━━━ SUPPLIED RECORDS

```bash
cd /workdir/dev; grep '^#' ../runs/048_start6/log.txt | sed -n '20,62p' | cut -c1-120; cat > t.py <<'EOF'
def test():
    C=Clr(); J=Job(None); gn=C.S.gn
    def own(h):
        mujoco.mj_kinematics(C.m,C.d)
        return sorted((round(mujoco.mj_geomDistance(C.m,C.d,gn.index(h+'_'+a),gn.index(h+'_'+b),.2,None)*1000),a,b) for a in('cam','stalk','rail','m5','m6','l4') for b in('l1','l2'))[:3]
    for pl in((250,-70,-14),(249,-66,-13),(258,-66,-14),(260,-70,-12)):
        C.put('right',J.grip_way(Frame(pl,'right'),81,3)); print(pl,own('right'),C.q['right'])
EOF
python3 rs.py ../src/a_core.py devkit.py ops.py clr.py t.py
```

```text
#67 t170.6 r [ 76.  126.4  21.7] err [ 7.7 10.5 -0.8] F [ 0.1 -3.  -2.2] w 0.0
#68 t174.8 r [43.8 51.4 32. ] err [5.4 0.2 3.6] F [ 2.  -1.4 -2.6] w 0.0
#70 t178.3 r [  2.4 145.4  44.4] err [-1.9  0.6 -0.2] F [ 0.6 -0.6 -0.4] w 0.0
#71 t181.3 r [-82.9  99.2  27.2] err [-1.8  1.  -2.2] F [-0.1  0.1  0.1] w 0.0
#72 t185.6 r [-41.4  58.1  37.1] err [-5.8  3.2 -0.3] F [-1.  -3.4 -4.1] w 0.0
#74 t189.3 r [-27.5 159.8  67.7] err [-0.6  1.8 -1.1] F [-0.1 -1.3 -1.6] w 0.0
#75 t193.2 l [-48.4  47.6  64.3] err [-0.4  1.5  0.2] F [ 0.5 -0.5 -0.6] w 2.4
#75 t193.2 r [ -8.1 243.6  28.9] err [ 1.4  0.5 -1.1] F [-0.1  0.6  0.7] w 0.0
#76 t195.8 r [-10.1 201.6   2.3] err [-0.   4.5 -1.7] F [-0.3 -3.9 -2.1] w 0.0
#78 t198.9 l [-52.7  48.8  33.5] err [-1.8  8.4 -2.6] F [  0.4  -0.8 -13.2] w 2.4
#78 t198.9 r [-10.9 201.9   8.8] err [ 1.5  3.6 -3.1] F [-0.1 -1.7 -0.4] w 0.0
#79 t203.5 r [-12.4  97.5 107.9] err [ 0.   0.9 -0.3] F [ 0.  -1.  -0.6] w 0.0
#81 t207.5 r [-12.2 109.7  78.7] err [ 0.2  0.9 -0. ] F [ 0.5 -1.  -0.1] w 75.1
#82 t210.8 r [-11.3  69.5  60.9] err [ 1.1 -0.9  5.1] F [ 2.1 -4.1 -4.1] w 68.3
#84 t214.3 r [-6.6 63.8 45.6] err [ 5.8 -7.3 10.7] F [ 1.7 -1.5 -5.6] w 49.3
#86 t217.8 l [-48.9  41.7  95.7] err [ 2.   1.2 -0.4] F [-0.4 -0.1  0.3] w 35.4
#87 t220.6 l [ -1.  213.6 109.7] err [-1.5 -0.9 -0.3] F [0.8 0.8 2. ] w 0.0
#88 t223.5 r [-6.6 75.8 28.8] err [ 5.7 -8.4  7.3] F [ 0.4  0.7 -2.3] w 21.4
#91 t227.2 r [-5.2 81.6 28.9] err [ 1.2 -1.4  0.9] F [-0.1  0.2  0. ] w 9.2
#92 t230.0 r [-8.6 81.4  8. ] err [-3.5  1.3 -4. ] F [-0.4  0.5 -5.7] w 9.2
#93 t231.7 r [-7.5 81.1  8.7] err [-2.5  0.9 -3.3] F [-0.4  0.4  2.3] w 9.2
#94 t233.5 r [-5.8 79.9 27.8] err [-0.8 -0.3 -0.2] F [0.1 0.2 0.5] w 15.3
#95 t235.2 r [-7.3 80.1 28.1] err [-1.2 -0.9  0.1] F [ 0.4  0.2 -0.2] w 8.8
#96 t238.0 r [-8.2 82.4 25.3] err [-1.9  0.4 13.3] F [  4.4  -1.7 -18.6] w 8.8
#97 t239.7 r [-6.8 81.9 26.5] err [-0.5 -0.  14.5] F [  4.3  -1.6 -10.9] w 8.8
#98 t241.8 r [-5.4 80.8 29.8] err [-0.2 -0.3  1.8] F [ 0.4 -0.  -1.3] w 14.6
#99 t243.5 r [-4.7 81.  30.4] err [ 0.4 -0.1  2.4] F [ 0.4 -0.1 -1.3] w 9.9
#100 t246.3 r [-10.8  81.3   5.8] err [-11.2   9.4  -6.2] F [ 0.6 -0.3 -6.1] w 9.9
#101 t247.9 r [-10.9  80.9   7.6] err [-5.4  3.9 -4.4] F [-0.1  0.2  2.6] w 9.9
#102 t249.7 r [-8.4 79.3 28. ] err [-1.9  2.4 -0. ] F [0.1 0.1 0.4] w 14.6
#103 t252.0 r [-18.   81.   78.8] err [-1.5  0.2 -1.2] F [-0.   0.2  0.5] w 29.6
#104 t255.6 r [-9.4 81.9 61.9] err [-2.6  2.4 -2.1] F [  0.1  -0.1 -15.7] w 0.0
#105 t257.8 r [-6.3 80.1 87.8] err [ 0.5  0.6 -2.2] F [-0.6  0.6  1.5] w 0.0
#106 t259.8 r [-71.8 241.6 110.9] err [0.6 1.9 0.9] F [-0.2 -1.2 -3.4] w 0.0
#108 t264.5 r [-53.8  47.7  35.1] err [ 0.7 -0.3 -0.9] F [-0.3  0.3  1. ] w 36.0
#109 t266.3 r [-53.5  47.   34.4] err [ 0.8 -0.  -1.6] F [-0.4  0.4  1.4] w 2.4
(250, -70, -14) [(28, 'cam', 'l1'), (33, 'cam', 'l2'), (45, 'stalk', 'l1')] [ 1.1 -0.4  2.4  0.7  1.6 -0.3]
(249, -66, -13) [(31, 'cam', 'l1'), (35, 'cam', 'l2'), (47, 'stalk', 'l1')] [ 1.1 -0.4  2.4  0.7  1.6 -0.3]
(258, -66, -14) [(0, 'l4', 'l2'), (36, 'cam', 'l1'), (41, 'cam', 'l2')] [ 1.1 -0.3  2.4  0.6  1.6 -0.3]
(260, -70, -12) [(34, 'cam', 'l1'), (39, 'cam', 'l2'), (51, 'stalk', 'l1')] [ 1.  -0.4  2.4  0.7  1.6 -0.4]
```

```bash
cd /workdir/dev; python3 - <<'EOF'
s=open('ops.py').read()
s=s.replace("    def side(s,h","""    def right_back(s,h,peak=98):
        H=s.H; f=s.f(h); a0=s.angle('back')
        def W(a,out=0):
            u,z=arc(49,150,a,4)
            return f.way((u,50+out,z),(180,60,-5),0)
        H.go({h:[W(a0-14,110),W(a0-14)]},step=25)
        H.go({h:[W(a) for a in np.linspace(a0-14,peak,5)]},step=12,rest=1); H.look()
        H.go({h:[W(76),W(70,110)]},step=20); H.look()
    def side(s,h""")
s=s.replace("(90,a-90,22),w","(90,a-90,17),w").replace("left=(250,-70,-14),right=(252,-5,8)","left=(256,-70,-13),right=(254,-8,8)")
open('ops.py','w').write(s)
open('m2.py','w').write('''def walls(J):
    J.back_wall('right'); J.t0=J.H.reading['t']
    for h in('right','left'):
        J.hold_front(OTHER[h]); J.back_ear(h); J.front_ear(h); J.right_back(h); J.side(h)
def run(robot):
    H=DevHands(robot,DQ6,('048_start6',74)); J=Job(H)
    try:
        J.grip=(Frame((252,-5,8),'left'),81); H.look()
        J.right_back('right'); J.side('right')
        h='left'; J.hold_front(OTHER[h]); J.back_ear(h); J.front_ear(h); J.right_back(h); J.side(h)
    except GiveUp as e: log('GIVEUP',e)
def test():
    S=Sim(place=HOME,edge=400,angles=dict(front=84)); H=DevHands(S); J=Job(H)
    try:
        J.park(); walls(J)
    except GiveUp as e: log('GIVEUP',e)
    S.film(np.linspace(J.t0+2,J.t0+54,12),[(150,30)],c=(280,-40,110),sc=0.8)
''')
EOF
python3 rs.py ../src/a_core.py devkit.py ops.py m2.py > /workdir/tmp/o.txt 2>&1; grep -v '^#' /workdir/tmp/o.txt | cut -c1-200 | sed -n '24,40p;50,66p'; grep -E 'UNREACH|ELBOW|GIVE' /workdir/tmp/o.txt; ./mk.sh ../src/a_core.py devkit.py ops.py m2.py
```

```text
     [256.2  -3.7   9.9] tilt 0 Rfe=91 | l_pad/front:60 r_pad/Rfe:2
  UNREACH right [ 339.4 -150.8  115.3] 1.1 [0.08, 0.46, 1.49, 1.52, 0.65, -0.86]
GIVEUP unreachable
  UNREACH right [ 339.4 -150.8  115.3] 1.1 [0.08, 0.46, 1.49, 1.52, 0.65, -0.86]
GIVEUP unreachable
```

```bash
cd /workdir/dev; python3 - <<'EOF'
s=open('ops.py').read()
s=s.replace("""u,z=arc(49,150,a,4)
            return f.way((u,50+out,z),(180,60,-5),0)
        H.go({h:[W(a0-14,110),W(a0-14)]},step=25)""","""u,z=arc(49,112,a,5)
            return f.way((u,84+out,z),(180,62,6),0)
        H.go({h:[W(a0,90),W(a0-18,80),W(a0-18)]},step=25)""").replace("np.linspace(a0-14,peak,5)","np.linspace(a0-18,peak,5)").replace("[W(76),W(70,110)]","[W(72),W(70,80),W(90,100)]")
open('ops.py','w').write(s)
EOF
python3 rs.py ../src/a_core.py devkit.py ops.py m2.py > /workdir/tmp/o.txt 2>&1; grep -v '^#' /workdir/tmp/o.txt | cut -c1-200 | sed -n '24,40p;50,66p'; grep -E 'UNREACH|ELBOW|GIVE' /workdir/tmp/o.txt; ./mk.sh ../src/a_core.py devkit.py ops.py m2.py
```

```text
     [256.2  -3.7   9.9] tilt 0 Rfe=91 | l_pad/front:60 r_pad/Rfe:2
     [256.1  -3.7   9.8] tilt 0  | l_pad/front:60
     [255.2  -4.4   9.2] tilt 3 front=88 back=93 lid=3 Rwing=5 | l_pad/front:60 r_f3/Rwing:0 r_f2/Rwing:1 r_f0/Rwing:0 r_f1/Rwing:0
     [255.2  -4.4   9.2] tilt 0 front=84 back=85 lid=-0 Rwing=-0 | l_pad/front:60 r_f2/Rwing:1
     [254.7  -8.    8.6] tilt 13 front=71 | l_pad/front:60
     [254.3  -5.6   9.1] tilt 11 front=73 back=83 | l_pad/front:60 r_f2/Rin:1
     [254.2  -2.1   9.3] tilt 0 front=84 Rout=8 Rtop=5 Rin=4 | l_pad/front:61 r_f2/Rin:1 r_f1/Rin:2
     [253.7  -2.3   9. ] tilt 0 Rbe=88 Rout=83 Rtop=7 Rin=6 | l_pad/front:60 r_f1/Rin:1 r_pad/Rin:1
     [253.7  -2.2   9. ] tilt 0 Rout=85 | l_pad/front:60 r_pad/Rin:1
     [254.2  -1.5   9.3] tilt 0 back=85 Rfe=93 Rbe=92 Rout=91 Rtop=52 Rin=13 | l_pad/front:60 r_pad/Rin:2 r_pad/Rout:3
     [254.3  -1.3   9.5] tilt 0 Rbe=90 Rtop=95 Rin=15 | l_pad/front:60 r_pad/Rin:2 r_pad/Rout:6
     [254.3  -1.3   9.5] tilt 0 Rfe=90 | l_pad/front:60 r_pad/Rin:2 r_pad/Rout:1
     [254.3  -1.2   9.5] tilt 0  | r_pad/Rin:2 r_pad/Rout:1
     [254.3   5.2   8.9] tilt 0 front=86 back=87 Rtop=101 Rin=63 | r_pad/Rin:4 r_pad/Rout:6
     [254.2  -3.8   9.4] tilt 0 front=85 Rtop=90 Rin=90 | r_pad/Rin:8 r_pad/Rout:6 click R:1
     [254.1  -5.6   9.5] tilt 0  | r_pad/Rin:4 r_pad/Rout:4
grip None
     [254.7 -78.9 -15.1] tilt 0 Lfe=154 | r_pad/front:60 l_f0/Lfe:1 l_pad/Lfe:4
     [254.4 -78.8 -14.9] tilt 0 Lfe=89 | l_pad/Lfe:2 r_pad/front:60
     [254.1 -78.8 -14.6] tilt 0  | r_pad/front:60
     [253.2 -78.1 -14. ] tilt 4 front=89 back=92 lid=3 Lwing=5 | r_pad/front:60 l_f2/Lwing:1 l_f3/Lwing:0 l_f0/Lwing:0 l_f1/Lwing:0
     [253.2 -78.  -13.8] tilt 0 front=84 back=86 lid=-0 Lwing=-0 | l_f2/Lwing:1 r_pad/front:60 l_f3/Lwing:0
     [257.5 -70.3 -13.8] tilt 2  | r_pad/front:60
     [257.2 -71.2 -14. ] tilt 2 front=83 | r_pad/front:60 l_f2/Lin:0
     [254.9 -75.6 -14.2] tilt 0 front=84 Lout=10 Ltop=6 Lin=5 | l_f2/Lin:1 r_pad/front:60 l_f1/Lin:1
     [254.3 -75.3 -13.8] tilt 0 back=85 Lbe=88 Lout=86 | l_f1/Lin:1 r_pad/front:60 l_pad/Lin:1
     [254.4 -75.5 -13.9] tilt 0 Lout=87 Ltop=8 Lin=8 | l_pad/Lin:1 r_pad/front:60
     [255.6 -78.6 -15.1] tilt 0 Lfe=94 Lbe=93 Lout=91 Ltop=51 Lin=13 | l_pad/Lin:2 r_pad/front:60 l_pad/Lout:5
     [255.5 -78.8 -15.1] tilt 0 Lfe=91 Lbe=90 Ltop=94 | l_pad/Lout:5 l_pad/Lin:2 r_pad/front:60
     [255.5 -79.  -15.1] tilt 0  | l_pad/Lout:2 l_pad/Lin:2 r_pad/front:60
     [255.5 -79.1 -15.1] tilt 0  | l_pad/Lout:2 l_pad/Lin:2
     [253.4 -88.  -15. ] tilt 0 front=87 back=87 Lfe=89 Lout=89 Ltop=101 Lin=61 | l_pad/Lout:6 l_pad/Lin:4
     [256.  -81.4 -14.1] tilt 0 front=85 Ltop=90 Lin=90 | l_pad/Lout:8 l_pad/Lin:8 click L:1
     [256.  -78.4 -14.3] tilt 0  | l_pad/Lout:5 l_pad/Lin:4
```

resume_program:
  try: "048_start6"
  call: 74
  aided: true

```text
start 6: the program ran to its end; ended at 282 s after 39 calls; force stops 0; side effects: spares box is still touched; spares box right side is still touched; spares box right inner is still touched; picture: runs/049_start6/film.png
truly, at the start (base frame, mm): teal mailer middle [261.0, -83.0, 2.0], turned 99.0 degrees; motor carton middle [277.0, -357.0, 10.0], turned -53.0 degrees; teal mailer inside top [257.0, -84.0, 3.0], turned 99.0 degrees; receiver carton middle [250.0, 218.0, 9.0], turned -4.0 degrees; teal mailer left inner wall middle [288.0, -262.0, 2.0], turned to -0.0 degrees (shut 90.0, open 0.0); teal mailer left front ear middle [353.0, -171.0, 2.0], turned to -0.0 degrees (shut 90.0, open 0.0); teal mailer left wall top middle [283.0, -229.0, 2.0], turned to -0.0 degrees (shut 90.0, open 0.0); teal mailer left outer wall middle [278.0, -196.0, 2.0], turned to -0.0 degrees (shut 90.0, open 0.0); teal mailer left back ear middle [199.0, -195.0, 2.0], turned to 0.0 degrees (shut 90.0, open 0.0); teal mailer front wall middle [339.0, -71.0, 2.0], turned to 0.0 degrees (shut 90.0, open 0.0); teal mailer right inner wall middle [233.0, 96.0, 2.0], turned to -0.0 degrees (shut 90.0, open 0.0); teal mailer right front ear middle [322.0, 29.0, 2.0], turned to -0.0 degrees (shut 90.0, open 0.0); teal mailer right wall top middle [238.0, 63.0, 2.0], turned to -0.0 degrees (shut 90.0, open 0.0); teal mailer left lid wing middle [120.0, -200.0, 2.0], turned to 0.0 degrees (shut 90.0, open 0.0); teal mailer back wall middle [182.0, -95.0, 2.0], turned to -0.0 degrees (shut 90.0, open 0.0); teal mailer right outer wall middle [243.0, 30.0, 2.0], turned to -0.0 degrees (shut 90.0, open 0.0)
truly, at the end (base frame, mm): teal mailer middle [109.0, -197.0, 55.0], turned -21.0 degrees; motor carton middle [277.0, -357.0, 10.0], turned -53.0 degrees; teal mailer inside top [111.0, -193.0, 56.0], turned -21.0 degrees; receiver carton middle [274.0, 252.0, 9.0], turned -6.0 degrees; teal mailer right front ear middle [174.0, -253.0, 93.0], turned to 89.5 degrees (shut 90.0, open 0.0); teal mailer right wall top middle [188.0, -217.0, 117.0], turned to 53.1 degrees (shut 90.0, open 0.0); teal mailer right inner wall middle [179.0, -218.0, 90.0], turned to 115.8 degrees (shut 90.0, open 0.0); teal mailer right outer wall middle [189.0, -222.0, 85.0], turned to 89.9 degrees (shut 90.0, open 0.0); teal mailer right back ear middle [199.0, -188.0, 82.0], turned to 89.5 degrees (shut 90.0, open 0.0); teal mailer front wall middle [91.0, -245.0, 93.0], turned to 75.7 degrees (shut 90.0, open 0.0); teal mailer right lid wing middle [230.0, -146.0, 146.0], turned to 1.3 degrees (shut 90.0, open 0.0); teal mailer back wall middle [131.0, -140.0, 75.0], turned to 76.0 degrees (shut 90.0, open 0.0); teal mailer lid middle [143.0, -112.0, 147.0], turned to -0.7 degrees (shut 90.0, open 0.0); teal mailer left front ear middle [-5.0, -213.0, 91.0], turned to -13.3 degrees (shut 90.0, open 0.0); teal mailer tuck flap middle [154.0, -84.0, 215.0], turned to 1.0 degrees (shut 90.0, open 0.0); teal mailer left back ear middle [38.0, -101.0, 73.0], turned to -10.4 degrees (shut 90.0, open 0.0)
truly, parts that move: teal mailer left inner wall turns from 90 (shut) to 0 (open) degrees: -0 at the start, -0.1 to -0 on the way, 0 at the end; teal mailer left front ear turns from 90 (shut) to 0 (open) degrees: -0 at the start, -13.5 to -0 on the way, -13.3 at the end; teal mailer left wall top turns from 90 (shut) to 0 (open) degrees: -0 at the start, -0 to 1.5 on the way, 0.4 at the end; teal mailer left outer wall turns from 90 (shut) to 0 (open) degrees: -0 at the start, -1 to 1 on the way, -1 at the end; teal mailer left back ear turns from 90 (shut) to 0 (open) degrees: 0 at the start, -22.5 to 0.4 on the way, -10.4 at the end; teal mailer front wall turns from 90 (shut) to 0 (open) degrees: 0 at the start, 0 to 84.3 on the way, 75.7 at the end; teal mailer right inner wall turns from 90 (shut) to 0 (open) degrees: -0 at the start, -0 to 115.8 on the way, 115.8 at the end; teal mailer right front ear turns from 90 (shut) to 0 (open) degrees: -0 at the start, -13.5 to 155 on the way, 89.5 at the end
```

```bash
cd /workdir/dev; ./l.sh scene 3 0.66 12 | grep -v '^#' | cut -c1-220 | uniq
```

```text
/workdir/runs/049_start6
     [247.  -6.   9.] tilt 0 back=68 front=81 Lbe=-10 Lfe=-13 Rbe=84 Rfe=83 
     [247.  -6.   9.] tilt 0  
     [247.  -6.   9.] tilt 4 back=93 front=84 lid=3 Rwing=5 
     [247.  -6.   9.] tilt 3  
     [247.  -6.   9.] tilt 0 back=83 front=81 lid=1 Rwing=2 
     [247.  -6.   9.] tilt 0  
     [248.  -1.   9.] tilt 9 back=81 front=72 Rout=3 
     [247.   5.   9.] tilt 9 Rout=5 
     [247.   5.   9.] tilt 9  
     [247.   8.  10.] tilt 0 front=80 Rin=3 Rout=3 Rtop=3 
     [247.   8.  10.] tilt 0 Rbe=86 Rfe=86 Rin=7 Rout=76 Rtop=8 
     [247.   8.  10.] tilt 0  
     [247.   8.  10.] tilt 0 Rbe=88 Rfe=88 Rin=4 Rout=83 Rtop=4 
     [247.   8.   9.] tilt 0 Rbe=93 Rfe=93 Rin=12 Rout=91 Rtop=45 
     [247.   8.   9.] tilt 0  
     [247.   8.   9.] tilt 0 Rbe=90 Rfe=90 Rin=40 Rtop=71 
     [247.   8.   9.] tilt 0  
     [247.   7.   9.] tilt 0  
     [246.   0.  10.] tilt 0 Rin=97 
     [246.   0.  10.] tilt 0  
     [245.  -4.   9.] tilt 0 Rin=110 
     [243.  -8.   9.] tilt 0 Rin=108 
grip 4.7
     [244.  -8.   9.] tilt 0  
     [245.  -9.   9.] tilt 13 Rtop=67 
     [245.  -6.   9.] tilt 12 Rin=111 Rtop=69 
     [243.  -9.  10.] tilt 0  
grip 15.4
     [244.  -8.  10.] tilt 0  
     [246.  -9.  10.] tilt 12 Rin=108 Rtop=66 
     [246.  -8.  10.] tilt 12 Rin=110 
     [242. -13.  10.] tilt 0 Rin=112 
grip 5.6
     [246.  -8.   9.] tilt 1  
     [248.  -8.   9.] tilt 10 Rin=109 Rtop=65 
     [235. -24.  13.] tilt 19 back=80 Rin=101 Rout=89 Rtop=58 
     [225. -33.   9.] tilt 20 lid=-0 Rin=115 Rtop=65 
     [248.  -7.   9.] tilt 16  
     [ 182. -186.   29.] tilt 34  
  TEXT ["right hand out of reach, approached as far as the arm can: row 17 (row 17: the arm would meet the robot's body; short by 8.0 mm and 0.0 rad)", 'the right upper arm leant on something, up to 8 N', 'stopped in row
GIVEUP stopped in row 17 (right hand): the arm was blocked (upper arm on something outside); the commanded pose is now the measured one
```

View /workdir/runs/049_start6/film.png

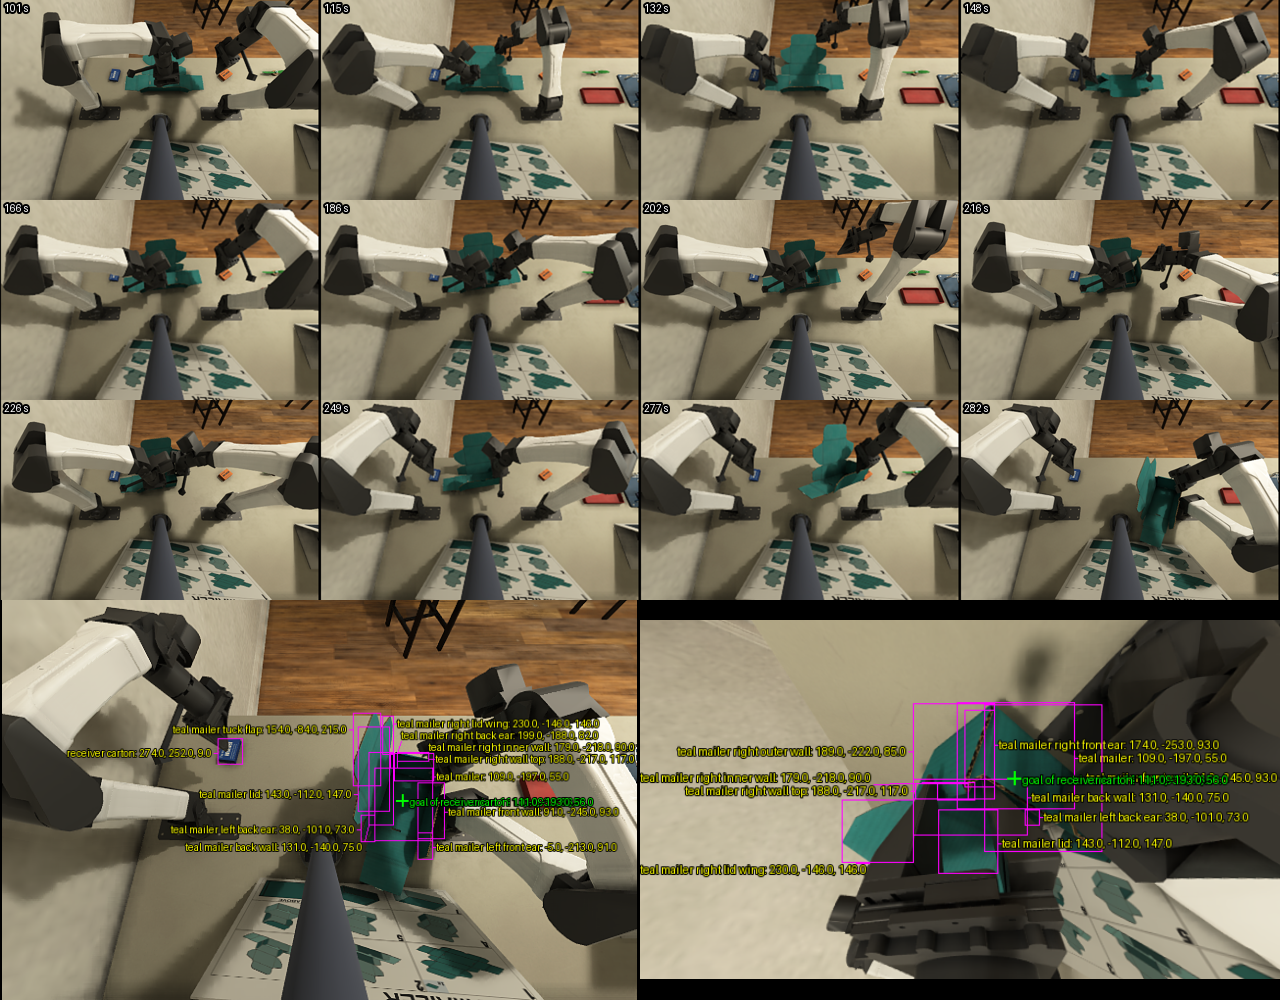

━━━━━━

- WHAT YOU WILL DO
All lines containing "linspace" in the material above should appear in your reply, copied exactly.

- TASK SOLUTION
        H.go({h:[W(a) for a in np.linspace(a0-14,peak,5)]},step=12,rest=1); H.look()
    S.film(np.linspace(J.t0+2,J.t0+54,12),[(150,30)],c=(280,-40,110),sc=0.8)
        H.go({h:[W(a0,90),W(a0-18,80),W(a0-18)]},step=25)""").replace("np.linspace(a0-14,peak,5)","np.linspace(a0-18,peak,5)").replace("[W(76),W(70,110)]","[W(72),W(70,80),W(90,100)]")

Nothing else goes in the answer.